Dwa orły bieliki wypuszczone na wolność przez Ptasi Azyl

Dwa orły bieliki, które były pod opieką "Ptasiego Azylu" w warszawskim zoo zostały wypuszczone na wolność. W wydarzeniu uczestniczył m.in. dyrektor stołecznego zoo, ornitolog i założyciel azylu Andrzej Kruszewicz.
Dwa orły bieliki uratowane w warszawskim zoo
Bieliki, które przez kilka miesięcy były pod opieką "Ptasiego Azylu" to samiec i samica. Samica, ważąca ok. 6 kg, większa od samca, ma prawie 2 lata. Została znaleziona na Lubelszczyźnie z urazem nadgarstka i nie mogła polować. Rana nie była głęboka, jednak zainfekowana przez larwy much przez co nie mogła również latać. Została przywieziona do ośrodka przez lokalnych leśników.
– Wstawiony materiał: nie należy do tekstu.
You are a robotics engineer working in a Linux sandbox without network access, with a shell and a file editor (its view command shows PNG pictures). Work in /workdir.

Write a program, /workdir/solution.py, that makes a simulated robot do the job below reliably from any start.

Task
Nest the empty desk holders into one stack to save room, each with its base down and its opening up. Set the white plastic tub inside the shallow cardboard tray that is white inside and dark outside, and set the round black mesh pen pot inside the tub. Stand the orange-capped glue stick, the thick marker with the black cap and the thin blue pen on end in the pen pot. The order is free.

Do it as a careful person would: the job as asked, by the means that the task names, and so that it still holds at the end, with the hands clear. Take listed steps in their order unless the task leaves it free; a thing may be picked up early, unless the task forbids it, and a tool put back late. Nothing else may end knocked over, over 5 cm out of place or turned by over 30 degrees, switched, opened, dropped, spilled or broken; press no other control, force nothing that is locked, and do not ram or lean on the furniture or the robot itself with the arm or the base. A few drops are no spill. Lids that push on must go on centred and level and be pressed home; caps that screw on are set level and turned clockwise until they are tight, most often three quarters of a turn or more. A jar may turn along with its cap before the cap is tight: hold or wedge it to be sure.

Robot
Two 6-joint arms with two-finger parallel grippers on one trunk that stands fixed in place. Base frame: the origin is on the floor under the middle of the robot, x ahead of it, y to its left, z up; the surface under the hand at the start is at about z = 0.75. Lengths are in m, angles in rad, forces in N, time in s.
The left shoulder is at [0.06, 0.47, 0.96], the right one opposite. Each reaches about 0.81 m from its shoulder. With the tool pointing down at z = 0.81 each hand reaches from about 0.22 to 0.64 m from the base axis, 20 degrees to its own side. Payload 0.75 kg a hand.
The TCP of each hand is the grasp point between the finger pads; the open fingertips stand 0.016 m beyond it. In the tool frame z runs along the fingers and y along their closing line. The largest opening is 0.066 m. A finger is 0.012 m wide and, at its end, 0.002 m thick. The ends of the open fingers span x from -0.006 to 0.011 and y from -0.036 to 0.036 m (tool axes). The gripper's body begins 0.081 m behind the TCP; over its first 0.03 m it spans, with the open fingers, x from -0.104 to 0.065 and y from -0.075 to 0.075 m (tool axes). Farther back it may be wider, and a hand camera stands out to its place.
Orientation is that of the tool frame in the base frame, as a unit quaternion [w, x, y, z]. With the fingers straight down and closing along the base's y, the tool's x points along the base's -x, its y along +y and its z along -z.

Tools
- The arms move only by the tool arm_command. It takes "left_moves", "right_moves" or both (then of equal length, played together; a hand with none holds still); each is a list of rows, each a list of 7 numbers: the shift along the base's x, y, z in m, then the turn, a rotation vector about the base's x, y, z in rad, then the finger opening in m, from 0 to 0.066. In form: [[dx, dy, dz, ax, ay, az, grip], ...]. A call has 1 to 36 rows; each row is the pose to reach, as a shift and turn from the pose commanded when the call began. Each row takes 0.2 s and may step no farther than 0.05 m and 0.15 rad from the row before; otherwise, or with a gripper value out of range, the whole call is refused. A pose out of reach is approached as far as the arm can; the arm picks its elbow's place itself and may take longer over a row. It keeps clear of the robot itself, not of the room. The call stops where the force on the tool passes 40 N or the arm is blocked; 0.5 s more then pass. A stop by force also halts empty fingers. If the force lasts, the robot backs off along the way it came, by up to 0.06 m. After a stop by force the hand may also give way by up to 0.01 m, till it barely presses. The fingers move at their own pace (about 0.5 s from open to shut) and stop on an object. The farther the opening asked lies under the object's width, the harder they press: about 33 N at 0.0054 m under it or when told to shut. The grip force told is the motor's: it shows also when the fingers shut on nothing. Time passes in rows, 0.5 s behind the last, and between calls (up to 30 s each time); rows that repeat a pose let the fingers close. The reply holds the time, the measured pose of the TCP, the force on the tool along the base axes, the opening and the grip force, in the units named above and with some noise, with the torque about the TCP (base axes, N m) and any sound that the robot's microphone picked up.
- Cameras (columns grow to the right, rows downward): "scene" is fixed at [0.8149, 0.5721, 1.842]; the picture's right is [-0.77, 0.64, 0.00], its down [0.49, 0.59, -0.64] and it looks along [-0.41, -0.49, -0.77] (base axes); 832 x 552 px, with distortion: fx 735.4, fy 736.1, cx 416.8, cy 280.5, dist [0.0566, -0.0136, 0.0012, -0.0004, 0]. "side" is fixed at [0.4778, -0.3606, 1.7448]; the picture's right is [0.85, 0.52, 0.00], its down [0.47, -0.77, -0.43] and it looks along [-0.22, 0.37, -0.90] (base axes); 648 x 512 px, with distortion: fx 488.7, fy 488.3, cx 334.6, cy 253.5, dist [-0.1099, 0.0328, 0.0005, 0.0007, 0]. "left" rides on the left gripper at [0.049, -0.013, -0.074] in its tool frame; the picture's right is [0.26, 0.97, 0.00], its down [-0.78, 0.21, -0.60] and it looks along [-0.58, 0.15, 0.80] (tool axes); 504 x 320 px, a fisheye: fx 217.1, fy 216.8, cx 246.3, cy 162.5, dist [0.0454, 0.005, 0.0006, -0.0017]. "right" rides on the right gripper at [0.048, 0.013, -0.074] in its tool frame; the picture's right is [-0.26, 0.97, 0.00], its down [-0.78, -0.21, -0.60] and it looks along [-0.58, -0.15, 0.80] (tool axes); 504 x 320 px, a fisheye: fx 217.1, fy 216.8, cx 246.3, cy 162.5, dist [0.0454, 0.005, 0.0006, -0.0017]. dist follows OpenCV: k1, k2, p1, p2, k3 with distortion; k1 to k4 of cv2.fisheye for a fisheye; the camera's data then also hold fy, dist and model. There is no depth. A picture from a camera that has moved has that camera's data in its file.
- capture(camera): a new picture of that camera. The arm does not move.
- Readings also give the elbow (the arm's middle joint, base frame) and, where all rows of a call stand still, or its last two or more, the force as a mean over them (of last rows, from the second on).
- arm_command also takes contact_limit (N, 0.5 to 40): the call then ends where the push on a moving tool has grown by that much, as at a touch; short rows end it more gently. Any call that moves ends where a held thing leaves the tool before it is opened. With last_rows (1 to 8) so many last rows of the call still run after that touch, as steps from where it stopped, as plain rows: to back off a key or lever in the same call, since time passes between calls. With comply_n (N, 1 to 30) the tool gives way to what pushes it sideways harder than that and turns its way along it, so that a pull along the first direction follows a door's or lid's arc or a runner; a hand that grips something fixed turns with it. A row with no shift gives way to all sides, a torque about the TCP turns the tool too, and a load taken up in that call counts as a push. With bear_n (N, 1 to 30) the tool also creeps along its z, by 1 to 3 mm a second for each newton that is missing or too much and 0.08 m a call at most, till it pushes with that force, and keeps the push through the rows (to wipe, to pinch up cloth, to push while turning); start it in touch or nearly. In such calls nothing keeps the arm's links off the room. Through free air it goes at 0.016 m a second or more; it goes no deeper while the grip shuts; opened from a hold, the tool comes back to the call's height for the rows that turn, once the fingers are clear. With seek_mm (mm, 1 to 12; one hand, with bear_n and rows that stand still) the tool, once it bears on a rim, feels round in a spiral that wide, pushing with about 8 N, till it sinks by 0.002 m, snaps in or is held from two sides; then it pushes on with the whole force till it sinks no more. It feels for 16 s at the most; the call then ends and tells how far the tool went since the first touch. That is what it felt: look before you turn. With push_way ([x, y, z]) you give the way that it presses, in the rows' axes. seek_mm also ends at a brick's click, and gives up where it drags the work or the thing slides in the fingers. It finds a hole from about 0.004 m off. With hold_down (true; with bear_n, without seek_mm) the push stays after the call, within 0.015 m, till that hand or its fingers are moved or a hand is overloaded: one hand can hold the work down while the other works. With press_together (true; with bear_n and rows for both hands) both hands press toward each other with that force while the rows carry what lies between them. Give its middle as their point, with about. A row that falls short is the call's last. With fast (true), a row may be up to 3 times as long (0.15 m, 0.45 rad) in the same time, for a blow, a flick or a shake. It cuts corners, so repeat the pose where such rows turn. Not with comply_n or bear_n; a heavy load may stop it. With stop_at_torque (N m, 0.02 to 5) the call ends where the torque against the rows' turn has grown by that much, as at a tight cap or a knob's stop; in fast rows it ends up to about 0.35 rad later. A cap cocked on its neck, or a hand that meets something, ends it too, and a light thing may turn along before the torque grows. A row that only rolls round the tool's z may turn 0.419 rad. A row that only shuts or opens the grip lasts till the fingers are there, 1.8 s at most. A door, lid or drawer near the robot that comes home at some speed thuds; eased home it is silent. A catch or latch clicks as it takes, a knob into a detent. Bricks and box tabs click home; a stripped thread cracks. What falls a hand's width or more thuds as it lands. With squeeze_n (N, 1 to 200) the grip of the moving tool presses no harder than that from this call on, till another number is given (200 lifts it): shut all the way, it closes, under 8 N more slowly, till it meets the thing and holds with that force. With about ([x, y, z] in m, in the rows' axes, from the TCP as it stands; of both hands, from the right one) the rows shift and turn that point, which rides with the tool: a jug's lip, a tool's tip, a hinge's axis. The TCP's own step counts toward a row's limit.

Samiec, jak wskazali ornitolodzy w zoo, urodził się w tym roku i jest młodym osobnikiem. Z wielkim prawdopodobieństwem zgubił się swoim rodzicom – znaleziono go osłabionego i wygłodzonego; miał zatrucie żołądka.
Trafił tu do nas przez łańcuch ludzi. Najpierw znaleźli go oczywiście leśnicy. Mieliśmy już doświadczenie z chorobami żołądkowymi ptaków, więc został szybko wyleczony. Ćwiczył latanie na naszych wolierach, więc nie stracił kondycji, co było zresztą widać po tym, jak żwawo i pewnie wystartował – wskazał dyrektor zoo.
Czytaj także: Jerzyki pomogą w walce z plagą komarów? Budki lęgowe już zakupione
Dwa młode bieliki wypuszczone w towarzystwie dyrektora Miejskiego Ogrodu Zoologicznego w Warszawie Andrzeja Kruszewicza fot. R. Motyl
Dwa orły bieliki wypuszczone po miesiącach rehabilitacji
Kruszewicz wyjaśnił, że orły zostały wypuszczone o tej porze roku, ponieważ zakończył się ich okres lęgowy i w związku z tym również czas walki terytorialnej się skończył, więc ptakom nic nie będzie groziło na wolności.
Orły zasadniczo tolerują się wzajemnie, często jest tak, że jak dojrzały okaz coś upoluje i nie doje, zostawia tę resztę młodemu osobnikowi. Wypuściliśmy je tutaj, bo to sprawdzone i bezpieczne miejsce – jest bliskość Wisły, do tego nieopodal są wyspy i ławice piaszczyste. Nasze dwa osobniki zapewne po pierwszym szoku, zatrzymają się gdzieś, wykąpią w rzece i polecą ponownie, tym razem zapolować
– wytłumaczył.
Jak podkreślił, ptaki z łatwością odnalazły się na wolności, ponieważ dzięki dużym wolierom w zoo, mogły swobodnie latać podczas pobytu w "Ptasim Azylu".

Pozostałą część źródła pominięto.